ЦРУ, со своей стороны, заявило: “ЦРУ не участвует ни в какой деятельности, направленной против австралийского правительства, не поддерживало никаких связей с банком “Ньюгэн — Хэнд” и никак не причастно к торговле наркотиками”.
Дуайт Хенкинс, утомленный дневной суетой, уже лег спать, когда ему позвонил из посольства дежурный и продиктовал телефон таиландца по имени Тирают, который говорит, что ему “до зарезу необходимо немедленно с вами переговорить”.
— Не хотел бы вас расстраивать, — без околичностей начал Тирают, — но Олдмонт под дулом пистолета заставил меня рассказать все об обстоятельствах смерти его младшего брата. Я назвал ему имена, — сказал Тирают, предупреждая возможные вопросы, — в конце концов я вам ничем не обязан.
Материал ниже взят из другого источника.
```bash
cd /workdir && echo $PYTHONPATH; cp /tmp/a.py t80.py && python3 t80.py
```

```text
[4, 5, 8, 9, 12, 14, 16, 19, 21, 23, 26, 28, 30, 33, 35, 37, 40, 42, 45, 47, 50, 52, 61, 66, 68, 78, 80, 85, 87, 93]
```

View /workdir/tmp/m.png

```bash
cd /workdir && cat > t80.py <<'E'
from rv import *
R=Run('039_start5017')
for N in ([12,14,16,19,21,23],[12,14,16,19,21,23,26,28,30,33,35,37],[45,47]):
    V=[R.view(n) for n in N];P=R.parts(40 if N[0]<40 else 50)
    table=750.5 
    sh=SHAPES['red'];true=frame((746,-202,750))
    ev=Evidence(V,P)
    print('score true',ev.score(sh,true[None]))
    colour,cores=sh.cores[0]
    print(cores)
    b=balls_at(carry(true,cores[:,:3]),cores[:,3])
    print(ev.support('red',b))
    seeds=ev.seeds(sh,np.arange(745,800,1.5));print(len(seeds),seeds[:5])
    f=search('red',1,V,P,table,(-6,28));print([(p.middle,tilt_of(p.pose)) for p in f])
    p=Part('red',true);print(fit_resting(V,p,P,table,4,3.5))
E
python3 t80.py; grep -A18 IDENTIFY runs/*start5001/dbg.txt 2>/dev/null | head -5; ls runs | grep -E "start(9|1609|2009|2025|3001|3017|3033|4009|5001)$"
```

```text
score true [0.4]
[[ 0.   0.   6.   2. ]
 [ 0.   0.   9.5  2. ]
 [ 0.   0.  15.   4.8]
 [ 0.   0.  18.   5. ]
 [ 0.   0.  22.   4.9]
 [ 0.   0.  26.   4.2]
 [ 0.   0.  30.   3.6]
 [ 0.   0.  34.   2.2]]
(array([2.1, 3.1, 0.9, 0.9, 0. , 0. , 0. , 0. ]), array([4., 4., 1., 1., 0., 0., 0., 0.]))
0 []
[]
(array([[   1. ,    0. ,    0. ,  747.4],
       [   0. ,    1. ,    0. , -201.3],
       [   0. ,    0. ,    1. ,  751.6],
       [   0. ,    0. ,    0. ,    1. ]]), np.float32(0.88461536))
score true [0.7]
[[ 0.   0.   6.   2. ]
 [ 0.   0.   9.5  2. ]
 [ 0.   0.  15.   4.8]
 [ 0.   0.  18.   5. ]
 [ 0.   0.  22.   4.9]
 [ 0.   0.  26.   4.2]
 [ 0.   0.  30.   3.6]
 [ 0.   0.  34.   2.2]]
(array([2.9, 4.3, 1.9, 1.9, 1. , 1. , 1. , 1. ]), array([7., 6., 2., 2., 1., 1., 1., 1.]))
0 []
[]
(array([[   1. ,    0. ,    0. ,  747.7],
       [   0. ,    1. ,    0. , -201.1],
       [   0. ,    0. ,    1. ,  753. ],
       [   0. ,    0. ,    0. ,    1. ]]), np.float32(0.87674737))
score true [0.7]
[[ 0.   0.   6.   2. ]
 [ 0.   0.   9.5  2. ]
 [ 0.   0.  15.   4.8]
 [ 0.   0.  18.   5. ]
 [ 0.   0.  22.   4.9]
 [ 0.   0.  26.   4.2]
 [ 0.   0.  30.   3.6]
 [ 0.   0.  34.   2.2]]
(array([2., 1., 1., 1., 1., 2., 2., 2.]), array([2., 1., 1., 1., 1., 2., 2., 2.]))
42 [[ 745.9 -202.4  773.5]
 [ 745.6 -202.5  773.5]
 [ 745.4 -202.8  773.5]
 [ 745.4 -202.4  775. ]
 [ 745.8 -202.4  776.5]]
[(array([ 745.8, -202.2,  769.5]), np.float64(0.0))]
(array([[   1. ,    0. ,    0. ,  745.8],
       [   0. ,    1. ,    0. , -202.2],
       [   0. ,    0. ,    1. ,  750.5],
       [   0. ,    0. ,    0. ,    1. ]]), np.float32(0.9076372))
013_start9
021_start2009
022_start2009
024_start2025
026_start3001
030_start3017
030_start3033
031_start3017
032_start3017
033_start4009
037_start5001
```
Он повесил трубку. Радости он не испытывал. Ему только что пришлось пережить величайшее унижение: выложить Олдмонту все, что он знал о смерти молодого американца-летчика. Он сделал это не из желания насолить Хенкинсу. Он просто испугался немигающего, жесткого взгляда Олдмонта, и, когда Олдмонт ушел, оставив его одного в машине, не верил, что выпутался из этой истории живым.
Он улыбался, как улыбаются друг другу тайские боксеры, прежде чем нанести удар. Улыбка говорит: “Смотри — ты не напугал меня. Я спокоен”. Он не чувствовал ни гнева, ни раздражения. Он с детства усвоил правило “чай иен иен” — “оставайся холоден”.
Грег Уилсон смотрел в окно. Это занятие было малопопулярным и вовсе не поощрялось начальством, но он испытывал неодолимое желание ничего не делать. На столе перед ним лежало письменное распоряжение директората операций: специальную группу, находящуюся в Бангкоке, в течение двадцати четырех часов привести в полную готовность. Следовательно, завтра последует команда начать операцию. Один из сотрудников Уилсона уже набросал шифровку О’Брайену: ребят, находившихся под его опекой, следовало протрезвить и проинформировать, что пришло время работать. Уилсон был обязан немедленно подписать телеграмму.